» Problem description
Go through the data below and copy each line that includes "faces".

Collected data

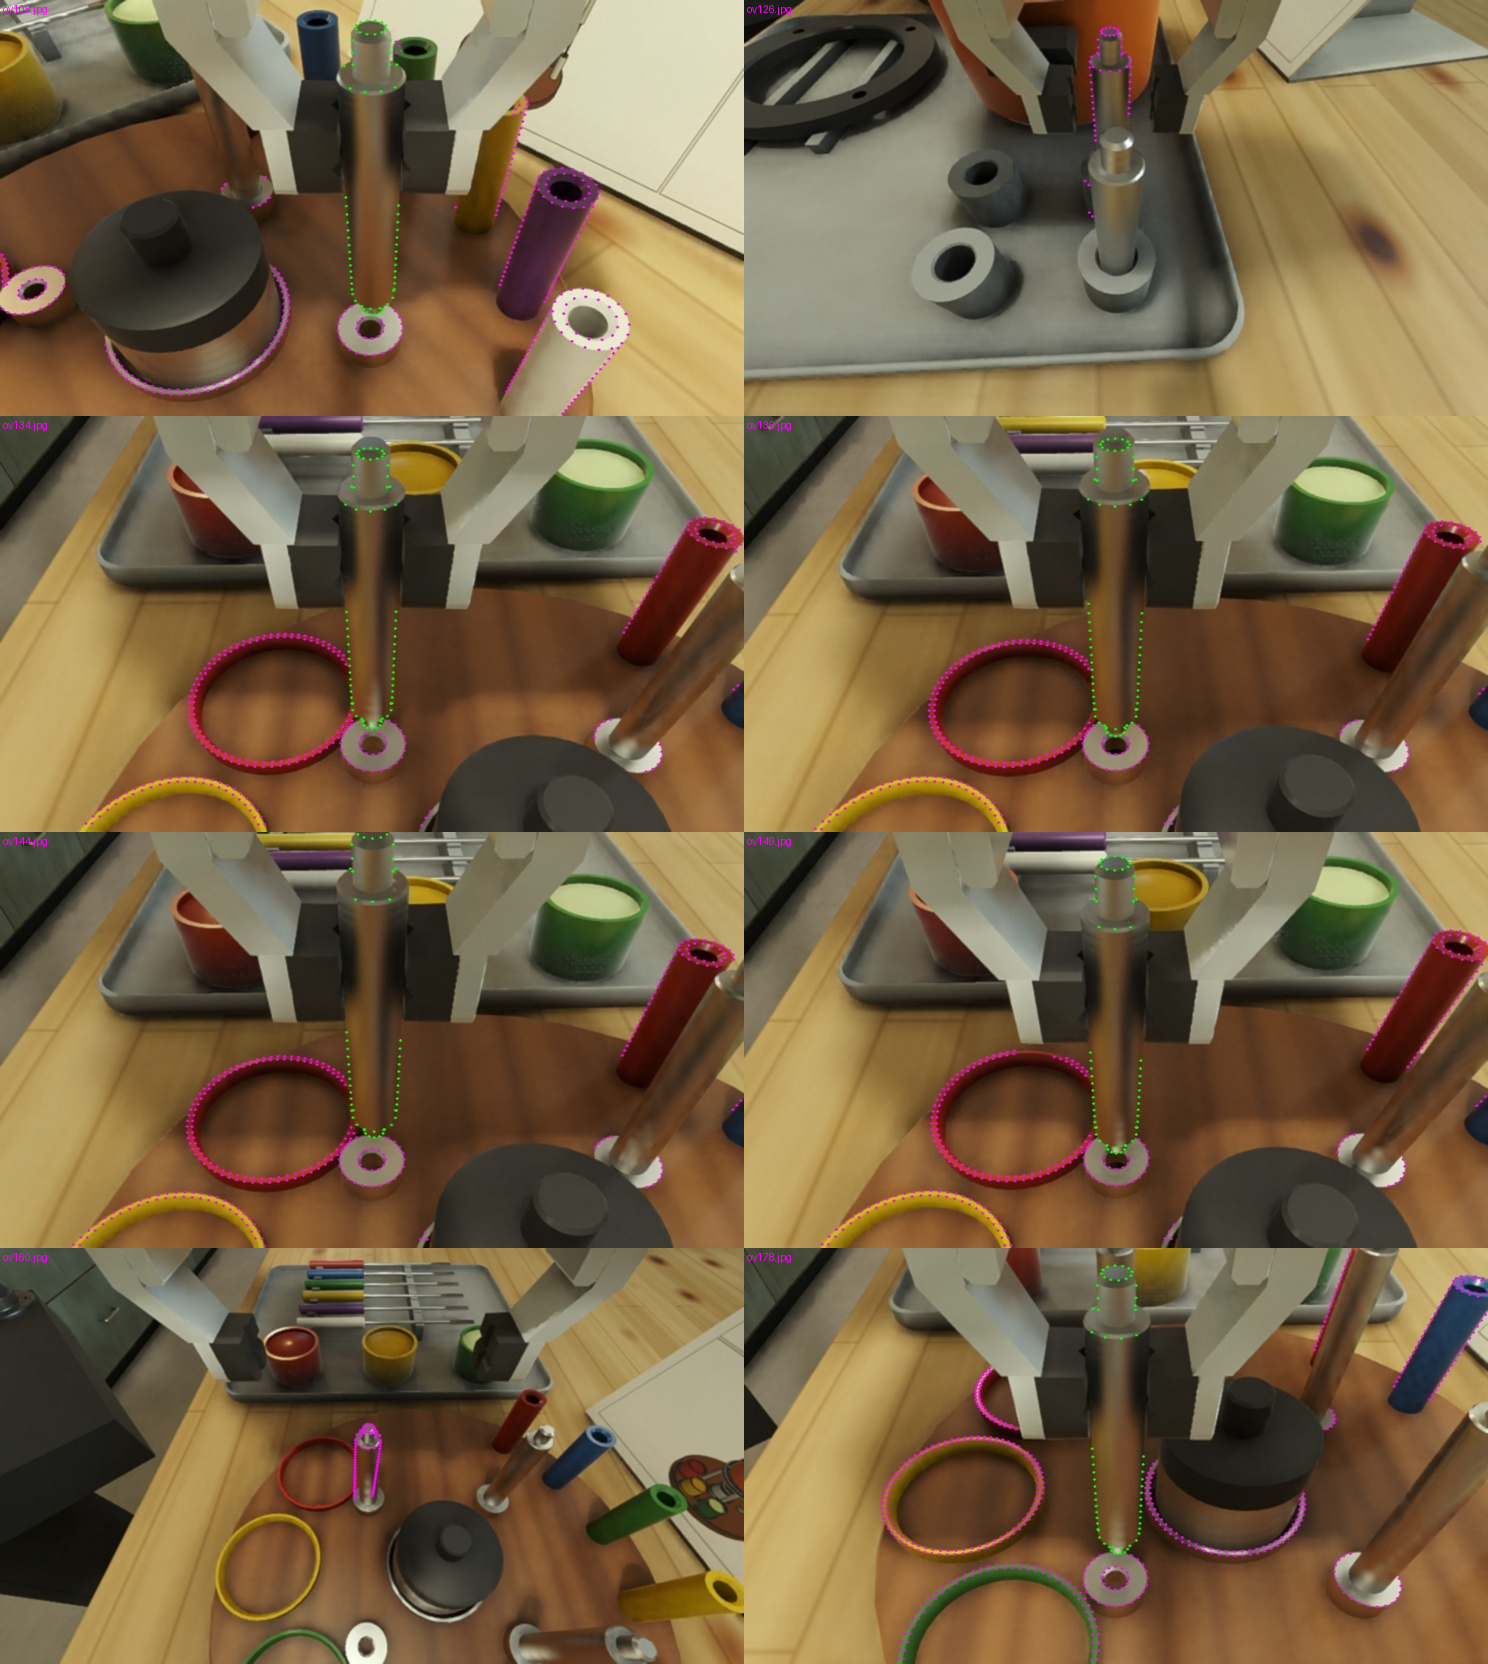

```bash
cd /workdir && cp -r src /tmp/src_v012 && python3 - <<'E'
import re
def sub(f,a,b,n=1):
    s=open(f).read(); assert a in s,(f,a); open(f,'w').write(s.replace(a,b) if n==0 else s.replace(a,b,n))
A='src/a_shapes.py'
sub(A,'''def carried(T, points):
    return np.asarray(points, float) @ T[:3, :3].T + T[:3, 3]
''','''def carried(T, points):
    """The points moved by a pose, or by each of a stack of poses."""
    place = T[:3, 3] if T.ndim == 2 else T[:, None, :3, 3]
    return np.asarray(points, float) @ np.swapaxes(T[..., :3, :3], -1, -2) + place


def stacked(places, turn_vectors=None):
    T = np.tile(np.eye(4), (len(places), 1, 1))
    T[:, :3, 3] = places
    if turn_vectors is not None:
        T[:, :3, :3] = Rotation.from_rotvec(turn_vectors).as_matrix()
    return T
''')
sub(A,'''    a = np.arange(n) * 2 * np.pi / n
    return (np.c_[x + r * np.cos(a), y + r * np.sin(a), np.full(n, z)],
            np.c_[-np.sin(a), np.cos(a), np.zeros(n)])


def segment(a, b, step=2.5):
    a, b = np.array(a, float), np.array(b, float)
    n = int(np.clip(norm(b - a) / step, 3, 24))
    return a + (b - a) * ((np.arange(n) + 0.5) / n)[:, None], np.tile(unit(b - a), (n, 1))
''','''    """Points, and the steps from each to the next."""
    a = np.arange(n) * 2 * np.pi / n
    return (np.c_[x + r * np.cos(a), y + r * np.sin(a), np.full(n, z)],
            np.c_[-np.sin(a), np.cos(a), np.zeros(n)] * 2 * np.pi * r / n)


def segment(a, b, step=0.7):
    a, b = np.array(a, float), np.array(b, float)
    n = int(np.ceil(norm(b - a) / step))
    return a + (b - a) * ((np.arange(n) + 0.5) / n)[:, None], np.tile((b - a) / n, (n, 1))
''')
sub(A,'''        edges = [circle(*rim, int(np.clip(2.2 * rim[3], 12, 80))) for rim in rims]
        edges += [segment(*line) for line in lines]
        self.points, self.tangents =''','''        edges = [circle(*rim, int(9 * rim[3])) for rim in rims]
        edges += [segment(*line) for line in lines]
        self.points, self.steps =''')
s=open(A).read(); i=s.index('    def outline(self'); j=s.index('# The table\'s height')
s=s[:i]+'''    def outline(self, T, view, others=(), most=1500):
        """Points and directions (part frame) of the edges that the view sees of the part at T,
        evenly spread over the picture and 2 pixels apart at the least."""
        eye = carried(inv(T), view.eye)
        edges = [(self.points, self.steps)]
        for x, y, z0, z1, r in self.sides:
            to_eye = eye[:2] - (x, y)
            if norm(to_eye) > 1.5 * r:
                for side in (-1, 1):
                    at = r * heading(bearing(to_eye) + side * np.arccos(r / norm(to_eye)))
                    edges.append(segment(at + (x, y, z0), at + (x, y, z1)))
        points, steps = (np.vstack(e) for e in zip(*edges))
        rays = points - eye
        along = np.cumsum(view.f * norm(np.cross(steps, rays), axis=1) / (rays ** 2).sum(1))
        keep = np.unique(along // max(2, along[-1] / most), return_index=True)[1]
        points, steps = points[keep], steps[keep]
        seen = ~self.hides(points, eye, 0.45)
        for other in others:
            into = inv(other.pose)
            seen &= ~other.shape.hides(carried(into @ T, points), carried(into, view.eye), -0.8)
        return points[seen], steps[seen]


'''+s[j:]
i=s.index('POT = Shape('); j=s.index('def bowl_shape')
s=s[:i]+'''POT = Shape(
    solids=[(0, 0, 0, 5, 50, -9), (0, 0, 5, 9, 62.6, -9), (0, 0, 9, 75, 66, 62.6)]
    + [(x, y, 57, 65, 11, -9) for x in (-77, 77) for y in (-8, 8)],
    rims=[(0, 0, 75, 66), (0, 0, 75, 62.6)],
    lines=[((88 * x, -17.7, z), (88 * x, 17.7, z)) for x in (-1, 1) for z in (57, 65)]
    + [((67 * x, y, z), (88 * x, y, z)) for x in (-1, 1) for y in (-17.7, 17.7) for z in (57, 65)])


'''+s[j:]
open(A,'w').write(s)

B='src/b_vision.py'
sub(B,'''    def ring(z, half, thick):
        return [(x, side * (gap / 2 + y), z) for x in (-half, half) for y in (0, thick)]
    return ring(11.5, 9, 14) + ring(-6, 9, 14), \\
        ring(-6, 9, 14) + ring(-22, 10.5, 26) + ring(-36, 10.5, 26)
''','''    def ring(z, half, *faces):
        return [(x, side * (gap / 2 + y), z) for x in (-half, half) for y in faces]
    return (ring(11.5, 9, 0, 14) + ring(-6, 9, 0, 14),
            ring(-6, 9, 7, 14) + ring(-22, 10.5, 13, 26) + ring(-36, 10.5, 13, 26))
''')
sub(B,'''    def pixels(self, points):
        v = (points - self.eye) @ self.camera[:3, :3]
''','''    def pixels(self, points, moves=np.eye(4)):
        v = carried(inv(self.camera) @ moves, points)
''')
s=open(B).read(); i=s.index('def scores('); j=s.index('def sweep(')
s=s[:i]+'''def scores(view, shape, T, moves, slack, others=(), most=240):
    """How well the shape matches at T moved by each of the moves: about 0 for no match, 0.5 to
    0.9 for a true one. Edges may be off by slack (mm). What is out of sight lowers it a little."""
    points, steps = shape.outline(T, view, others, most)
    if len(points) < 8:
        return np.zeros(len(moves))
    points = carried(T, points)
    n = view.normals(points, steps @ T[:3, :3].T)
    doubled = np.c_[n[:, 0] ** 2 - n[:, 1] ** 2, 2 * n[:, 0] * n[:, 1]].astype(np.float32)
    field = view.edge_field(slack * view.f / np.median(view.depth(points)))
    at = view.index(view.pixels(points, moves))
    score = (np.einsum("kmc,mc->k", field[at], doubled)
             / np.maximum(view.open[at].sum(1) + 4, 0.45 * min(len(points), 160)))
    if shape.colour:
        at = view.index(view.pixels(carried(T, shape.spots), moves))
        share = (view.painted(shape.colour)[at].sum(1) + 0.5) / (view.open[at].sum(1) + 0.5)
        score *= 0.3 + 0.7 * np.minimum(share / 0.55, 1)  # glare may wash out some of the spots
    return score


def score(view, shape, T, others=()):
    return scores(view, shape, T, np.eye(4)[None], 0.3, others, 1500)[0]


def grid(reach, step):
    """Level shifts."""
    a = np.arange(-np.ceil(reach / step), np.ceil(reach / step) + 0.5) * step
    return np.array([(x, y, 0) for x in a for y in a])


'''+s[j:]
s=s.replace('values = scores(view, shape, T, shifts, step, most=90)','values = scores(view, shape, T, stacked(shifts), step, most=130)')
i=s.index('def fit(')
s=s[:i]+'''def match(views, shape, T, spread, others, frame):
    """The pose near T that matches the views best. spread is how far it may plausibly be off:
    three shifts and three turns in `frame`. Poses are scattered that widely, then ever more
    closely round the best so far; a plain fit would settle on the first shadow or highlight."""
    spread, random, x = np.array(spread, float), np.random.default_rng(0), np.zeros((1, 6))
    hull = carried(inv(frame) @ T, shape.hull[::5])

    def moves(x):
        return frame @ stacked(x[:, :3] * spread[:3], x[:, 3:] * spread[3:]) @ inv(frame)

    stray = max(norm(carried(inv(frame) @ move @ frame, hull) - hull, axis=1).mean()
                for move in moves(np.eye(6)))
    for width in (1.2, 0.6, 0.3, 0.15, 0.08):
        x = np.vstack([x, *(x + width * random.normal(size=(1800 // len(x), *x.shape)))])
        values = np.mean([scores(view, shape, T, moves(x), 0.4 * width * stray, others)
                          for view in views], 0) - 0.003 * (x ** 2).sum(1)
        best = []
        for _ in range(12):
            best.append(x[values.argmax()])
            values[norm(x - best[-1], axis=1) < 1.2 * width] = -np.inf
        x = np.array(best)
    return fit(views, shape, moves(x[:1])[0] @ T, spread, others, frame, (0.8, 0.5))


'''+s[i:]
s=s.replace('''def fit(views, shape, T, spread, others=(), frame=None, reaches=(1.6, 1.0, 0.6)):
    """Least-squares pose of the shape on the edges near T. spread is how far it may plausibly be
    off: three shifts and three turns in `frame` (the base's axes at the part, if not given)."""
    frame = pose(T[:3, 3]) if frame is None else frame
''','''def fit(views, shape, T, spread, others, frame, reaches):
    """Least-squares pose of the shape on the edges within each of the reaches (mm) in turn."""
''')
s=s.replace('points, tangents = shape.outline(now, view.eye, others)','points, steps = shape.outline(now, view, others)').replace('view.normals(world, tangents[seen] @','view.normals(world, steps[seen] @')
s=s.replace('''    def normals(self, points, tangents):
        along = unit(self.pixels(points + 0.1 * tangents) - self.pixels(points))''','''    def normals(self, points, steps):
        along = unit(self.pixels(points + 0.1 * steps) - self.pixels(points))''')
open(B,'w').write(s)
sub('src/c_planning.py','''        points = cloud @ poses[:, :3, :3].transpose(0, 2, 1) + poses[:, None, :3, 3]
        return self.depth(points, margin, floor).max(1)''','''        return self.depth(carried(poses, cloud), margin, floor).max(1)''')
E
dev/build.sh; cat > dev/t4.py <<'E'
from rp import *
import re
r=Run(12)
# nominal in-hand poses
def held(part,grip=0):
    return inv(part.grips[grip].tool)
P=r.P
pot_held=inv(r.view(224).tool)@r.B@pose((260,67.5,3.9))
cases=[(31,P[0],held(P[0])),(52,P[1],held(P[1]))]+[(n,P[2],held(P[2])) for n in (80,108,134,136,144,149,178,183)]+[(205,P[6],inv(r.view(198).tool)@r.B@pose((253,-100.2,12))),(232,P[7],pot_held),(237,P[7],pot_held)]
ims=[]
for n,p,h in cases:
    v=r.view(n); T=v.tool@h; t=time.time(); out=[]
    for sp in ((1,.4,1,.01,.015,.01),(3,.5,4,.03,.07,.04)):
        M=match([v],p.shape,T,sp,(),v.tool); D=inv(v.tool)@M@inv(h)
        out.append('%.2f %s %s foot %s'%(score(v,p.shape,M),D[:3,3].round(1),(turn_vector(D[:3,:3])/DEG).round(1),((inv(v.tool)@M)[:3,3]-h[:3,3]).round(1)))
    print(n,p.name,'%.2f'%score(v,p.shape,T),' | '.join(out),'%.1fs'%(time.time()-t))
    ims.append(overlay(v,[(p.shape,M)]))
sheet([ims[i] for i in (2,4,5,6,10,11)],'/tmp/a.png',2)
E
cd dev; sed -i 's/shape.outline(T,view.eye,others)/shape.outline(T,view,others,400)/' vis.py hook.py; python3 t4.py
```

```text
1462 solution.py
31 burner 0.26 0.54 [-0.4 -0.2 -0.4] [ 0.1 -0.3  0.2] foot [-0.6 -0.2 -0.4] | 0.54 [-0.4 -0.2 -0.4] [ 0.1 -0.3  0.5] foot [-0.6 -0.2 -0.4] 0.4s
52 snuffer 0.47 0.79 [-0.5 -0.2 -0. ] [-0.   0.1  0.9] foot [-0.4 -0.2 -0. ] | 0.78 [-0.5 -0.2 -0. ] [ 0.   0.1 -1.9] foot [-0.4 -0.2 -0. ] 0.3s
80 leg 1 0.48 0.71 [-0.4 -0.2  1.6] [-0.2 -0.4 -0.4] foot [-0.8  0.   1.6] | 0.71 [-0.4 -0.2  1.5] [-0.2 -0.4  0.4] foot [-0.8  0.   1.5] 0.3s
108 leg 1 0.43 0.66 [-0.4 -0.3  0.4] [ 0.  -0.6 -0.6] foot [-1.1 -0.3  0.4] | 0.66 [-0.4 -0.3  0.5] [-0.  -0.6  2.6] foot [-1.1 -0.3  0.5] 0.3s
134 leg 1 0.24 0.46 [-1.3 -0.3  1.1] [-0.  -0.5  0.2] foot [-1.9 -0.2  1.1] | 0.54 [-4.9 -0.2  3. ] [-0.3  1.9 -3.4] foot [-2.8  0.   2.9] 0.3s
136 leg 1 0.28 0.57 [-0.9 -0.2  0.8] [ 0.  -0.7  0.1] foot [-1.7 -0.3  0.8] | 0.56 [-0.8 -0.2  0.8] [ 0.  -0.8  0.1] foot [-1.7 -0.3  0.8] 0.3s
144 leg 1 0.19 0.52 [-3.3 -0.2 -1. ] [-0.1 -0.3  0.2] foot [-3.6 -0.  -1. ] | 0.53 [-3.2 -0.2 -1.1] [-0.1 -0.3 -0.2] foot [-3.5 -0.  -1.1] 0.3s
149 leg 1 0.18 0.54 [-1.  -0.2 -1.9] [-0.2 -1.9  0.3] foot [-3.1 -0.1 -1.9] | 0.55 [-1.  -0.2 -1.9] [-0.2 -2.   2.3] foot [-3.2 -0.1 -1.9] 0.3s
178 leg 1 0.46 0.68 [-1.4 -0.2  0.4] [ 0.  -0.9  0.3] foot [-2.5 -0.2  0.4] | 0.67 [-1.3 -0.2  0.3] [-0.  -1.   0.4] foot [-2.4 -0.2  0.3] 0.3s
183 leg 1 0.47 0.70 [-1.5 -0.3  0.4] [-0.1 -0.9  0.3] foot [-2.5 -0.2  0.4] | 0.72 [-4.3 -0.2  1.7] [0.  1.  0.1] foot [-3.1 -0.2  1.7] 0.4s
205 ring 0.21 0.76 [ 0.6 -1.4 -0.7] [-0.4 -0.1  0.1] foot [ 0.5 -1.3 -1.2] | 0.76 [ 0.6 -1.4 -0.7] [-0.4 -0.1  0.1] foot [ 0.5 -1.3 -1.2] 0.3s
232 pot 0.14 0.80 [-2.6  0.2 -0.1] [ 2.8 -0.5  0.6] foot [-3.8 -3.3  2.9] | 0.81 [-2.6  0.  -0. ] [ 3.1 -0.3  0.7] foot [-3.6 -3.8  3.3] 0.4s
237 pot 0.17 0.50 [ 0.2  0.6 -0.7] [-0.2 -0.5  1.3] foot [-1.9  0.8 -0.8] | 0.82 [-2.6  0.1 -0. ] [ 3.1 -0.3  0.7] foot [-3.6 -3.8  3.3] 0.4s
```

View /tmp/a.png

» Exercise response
''','''    def ring(z, half, *faces):
        return [(x, side * (gap / 2 + y), z) for x in (-half, half) for y in faces]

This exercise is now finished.